This episode commenced with a isolated photograph, arguably the most impactful ever snapped of a member of the monarchy.
Present was the Duke of York, with his arm around a teenage girl, while another individual beamed suggestively in the background.
Absent that image, shot at a party in 2001, who would have believed the allegations of a young woman who said she was transported across the Atlantic and forced to have cursory intimate contact with a individual of the monarchy?
A curious, indicative gesture by someone who had overtly stated to have never known about her, claimed he could not have had intimate contact with her, and yet handed over a substantial sum of his mother's funds to avert a protracted lawsuit.
Against this backdrop, conversations of the royal family acting swiftly to sever ties with Andrew are wide of the mark. This controversy has endured for the largest portion of 15 years since that image, and an additional snapshot of Andrew strolling congenially with a convicted sex offender came to light.
Travel were listed in official documents: private aircraft transfers from the estate to a sporting venue and back again in time for dining, chartered planes instead of scheduled services, all for the comfort of "Airmiles Andy".
Additionally the entitlement which expected subservience when he walked into a area or the profound obsession about his designations used on his correspondence in letters to his associates.

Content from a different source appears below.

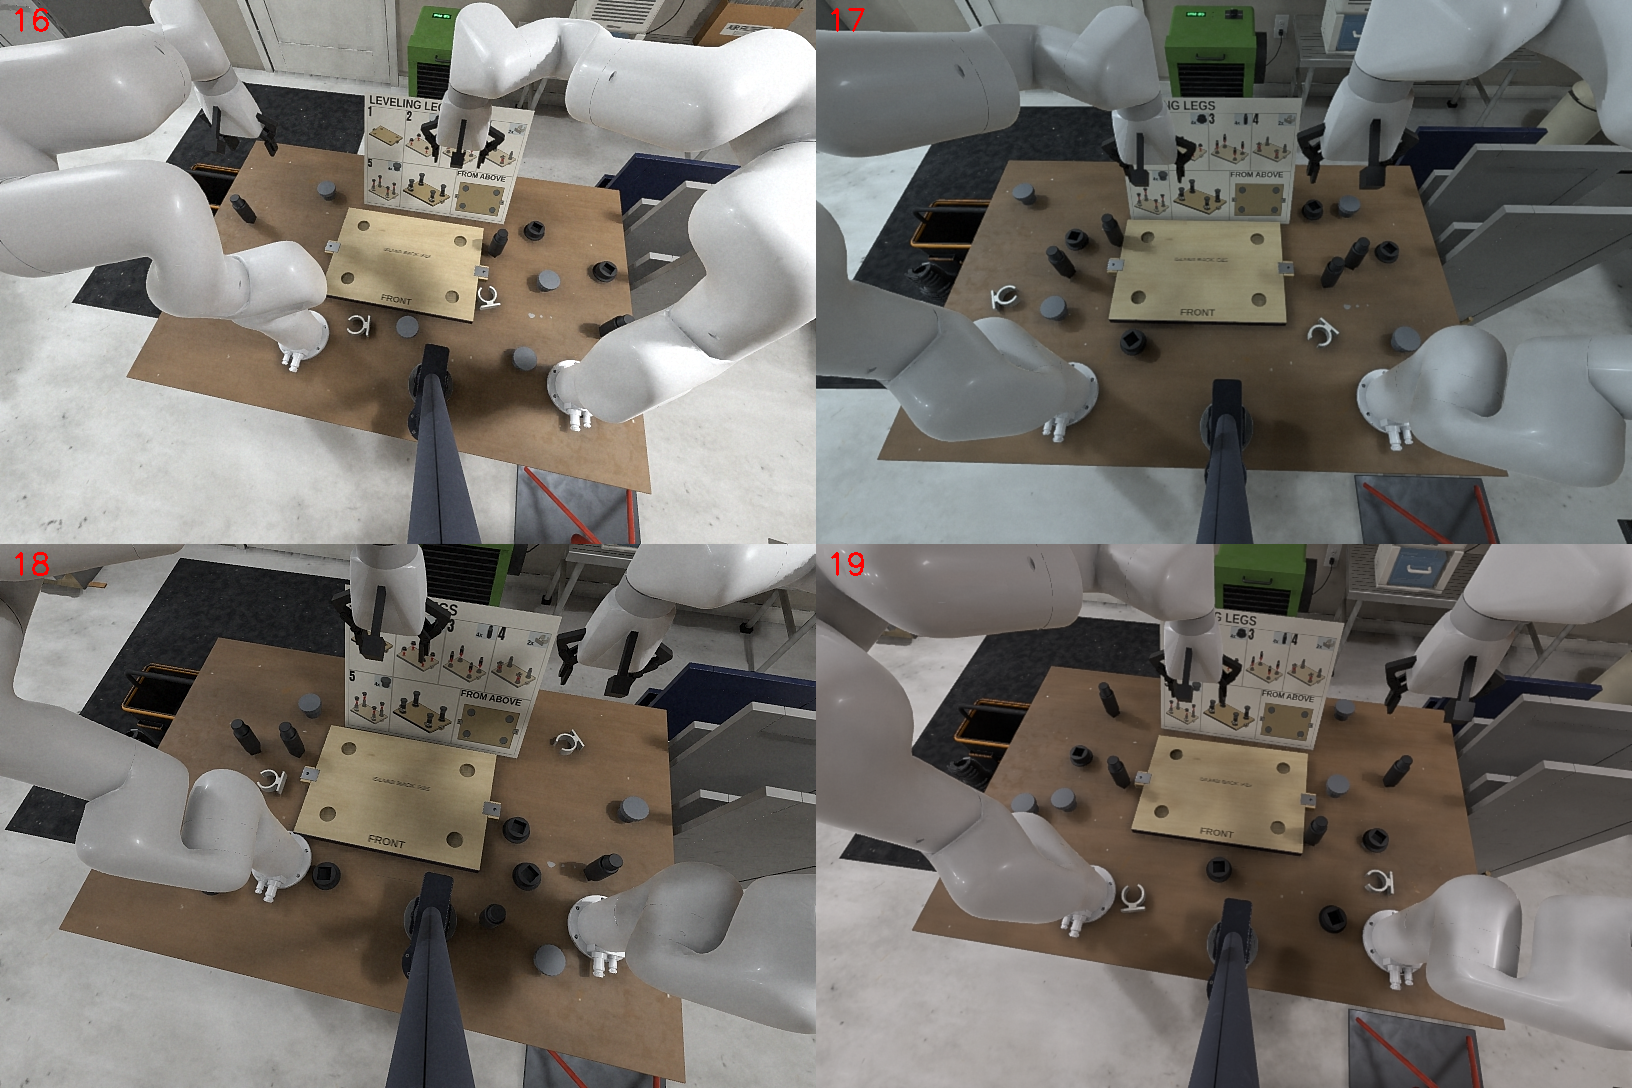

He managed to escape consequences while his matriarch, who inexplicably indulged him, was still alive. The Queen did at least strip him of official roles and honorary colonelcies in the consequence of his ill-fated and, as revealed, untruthful media appearance six years ago.
Merely in the last two weeks that events sped up, following the release of biographical works giving more troubling particulars of his actions and that of his companions.
Further disclosures have again exposed Andrew's thinking that he could get away with being untruthful about his relationship with a convicted criminal.
People (and the press) were far more perceptive of the royal family. There was not a single person of any consequence to speak up for him, a outcome of all those years of arrogance.
The more astute royals recognized that. The primary concern is to transfer the institution, if not as previously at least whole and unblemished.
For generations the last 190 years trying to overcome the image of earlier rulers, demonstrating they are valuable, responsible and responsive to their subjects.
Andrew was putting all that in danger in an age when deference and discretion is no longer adequate.
Eventually, the notoriously uncertain sovereign was pressured further. There was no alternative. The palace had surrendered command of the narrative.
Now it is the loss of designations and the continued and life-long social disgrace that will hurt Andrew the most.
He is still a royal advisor, theoretically able to substitute for the king, and he is still in the succession to the monarchy, but none of these will actually come to pass.
Do individuals he meets still acknowledge him? Will they still make mistakes and call him Sir? Would they say Andrew,
Of course, he is not retiring to suburbia, but to the monarchy's vast property at a royal residence.
In that place, he will be furnished by the monarch with one of the estate properties and given some form of personal stipend.
It is not his former home, where he paid a token rent for more than 20 years, and Norfolk is a bit far, but even so it may not be far enough.
The situation continues. There are still files in the possession of American legislators to be made public.
Perhaps for the moment the reputational impact to the monarchy is contained. The narrative from the institution was evidently that the removal of designations was what the sovereign, and especially other senior monarchical figures, desired.
No more deception that Andrew was acting willingly. And, remarkably, the concise communication showed evidently that the institution were aligning with the complainant's account of occurrences.
Furthermore, for the premiere occasion they ultimately showed concern for the survivors: "These actions are considered essential, notwithstanding the reality that he continues to deny the claims against him."
In the end it is arrogance, self-interest and laziness that will destroy the crown. In his stupidity, self-gratification and greed, Andrew gives the impression never to have grasped that lesson.
Lena is a tech enthusiast and business strategist with a passion for digital innovation and entrepreneurship.